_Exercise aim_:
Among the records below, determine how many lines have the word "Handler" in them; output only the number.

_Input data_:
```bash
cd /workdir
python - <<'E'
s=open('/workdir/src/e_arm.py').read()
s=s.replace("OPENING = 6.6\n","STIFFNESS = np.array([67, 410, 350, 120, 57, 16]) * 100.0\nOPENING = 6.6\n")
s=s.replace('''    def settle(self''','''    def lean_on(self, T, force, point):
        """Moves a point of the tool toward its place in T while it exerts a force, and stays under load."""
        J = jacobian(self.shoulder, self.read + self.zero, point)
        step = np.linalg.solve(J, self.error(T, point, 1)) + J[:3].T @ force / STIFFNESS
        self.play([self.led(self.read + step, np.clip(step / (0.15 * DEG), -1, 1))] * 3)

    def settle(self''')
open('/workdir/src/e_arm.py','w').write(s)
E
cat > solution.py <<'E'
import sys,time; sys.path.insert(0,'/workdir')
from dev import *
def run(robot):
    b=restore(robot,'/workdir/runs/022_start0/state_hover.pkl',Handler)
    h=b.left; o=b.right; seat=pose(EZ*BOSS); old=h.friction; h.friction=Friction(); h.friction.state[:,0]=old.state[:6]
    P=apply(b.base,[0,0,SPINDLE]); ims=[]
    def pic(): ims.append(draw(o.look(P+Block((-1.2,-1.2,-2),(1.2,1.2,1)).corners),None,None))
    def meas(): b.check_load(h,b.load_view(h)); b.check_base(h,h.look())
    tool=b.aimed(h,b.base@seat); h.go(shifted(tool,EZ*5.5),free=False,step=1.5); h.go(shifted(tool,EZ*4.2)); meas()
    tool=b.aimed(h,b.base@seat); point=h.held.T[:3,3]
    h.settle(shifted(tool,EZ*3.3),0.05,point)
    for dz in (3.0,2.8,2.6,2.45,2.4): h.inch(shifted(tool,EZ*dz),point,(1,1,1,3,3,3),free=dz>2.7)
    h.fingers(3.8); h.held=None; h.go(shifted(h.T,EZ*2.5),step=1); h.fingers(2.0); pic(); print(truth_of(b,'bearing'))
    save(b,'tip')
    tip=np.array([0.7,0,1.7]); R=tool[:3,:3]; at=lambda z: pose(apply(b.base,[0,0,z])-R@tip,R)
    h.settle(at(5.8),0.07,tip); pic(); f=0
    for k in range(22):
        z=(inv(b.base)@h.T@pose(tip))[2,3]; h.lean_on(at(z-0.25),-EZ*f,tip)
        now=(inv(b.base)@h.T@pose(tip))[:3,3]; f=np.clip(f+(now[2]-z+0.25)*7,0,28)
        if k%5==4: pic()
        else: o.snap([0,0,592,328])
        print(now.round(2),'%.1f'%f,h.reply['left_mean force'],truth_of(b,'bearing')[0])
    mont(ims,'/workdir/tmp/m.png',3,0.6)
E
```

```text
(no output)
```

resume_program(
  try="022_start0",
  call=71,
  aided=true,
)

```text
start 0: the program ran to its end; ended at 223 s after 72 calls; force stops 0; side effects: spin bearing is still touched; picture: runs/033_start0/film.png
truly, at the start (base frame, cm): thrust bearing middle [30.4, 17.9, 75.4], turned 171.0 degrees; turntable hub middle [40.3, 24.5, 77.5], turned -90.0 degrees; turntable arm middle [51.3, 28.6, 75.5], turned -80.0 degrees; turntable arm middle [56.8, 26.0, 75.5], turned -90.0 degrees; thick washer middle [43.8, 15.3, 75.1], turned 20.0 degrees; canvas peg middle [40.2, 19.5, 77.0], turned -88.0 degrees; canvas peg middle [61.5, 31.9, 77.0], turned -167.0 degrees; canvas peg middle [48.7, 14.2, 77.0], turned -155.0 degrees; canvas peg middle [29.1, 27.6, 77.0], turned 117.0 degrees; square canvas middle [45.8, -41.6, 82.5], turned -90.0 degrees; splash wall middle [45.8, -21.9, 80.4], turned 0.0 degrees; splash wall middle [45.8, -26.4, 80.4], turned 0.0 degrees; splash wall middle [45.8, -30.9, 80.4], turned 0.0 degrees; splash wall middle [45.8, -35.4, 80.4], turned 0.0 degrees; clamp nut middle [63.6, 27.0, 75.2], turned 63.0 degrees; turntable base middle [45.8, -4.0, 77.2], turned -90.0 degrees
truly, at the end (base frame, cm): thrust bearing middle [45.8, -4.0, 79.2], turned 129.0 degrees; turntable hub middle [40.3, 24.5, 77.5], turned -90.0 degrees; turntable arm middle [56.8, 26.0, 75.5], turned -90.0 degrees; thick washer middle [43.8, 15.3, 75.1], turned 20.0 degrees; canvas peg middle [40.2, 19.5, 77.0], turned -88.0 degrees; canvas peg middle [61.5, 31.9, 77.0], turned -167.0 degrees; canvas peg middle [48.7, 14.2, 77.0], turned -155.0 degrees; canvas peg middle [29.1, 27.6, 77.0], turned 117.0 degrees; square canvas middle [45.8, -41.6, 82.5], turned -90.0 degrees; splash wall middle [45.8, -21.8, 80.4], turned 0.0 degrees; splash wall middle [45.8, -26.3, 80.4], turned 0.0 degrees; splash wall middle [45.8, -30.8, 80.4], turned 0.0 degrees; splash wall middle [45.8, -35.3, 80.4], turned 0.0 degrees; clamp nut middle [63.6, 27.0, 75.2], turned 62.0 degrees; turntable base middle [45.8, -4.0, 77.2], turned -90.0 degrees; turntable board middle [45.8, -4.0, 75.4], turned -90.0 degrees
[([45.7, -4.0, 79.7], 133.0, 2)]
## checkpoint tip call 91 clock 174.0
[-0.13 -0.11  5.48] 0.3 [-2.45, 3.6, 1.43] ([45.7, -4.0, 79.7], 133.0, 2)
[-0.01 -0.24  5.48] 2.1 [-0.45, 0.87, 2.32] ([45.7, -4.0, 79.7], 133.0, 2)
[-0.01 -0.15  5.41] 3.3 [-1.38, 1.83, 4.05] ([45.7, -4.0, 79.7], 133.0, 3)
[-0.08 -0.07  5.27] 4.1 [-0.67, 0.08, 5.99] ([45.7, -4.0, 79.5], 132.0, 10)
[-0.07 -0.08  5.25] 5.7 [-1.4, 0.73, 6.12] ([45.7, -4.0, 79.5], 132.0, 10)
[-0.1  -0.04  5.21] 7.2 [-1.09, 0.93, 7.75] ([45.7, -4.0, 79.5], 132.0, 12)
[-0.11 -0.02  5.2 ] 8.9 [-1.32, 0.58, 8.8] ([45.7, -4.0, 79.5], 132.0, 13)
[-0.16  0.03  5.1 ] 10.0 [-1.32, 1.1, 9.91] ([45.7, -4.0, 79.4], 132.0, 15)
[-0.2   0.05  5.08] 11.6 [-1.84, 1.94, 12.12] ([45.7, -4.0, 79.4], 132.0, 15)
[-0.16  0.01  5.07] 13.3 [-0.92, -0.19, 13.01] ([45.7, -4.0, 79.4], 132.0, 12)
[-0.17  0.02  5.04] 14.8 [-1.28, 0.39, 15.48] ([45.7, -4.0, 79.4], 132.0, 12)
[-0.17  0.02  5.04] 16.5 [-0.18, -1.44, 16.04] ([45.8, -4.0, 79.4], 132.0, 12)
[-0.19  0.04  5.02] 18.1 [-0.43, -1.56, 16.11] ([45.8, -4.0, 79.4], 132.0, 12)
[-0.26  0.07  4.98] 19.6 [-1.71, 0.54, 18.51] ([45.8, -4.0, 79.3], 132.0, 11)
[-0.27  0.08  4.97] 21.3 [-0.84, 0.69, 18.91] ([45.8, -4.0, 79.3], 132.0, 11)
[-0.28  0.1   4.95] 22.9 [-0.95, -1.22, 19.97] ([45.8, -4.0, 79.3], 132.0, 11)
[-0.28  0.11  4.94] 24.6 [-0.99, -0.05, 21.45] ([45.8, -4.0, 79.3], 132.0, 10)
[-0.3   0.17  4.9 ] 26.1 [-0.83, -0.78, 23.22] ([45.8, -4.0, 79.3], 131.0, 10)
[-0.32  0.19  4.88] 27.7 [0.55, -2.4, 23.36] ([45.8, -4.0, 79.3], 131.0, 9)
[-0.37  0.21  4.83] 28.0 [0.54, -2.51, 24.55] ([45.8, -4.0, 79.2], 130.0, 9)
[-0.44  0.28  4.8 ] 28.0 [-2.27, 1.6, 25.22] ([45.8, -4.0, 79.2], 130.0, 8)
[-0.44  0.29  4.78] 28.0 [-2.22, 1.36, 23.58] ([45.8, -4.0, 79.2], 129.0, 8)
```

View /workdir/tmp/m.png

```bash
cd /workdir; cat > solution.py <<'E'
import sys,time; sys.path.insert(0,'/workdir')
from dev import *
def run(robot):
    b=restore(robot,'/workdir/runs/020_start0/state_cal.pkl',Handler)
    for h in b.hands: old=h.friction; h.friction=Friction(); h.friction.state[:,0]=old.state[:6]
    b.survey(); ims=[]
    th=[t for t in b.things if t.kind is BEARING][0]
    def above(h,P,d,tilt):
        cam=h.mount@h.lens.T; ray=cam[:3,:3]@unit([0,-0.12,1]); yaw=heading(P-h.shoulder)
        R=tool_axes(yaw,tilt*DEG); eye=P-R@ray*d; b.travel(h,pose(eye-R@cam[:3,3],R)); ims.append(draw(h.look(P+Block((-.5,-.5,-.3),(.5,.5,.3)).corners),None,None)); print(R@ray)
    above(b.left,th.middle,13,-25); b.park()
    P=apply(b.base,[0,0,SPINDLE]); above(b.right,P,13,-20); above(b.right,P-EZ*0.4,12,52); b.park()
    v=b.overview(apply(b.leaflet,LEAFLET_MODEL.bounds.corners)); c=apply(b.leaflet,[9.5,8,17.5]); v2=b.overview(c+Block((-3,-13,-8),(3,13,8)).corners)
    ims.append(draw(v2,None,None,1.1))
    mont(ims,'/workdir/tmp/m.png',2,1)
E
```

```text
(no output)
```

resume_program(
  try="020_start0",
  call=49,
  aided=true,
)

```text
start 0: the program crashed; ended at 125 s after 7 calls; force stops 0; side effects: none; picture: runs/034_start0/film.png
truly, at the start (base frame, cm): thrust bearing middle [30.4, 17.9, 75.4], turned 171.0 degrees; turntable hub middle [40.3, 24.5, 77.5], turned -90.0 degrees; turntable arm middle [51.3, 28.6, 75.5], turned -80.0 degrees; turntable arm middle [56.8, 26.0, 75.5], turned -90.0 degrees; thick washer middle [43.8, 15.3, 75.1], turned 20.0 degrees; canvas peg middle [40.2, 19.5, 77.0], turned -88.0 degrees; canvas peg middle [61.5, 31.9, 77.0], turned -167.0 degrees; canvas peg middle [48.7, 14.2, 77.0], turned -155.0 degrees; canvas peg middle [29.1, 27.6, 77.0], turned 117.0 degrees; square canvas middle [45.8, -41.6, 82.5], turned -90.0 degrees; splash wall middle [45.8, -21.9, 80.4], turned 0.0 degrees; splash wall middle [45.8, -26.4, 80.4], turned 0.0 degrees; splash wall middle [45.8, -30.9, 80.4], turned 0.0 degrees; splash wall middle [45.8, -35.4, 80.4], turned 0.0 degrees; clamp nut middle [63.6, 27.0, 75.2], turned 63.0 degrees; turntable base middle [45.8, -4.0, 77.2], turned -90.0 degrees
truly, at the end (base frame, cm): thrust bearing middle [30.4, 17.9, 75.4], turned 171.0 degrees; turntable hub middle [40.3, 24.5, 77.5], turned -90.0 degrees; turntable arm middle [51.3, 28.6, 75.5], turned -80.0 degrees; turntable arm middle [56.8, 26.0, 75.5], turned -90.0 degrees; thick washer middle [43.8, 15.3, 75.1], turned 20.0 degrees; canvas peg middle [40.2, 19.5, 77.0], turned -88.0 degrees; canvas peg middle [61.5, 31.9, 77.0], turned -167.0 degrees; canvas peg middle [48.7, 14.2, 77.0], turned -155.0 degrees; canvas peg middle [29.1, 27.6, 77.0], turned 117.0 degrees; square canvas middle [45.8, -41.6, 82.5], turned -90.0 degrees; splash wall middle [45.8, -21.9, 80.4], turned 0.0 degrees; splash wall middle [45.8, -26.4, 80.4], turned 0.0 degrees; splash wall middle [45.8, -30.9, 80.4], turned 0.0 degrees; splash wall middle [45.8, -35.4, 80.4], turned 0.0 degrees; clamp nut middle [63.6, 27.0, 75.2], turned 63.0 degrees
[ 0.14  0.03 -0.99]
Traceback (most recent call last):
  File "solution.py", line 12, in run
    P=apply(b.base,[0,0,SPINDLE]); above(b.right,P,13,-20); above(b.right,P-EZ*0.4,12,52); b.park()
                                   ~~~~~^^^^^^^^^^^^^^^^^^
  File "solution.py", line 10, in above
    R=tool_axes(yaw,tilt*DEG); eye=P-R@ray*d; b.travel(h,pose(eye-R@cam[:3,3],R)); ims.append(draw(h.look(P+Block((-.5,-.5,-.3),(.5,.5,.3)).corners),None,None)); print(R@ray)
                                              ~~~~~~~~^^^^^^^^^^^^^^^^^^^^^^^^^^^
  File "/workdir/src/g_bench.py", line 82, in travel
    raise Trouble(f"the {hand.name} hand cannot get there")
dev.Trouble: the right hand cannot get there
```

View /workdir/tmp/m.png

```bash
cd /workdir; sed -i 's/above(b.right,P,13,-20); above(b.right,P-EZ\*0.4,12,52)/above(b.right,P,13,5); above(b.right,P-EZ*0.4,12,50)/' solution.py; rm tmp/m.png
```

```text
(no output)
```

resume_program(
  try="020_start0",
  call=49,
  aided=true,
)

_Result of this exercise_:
2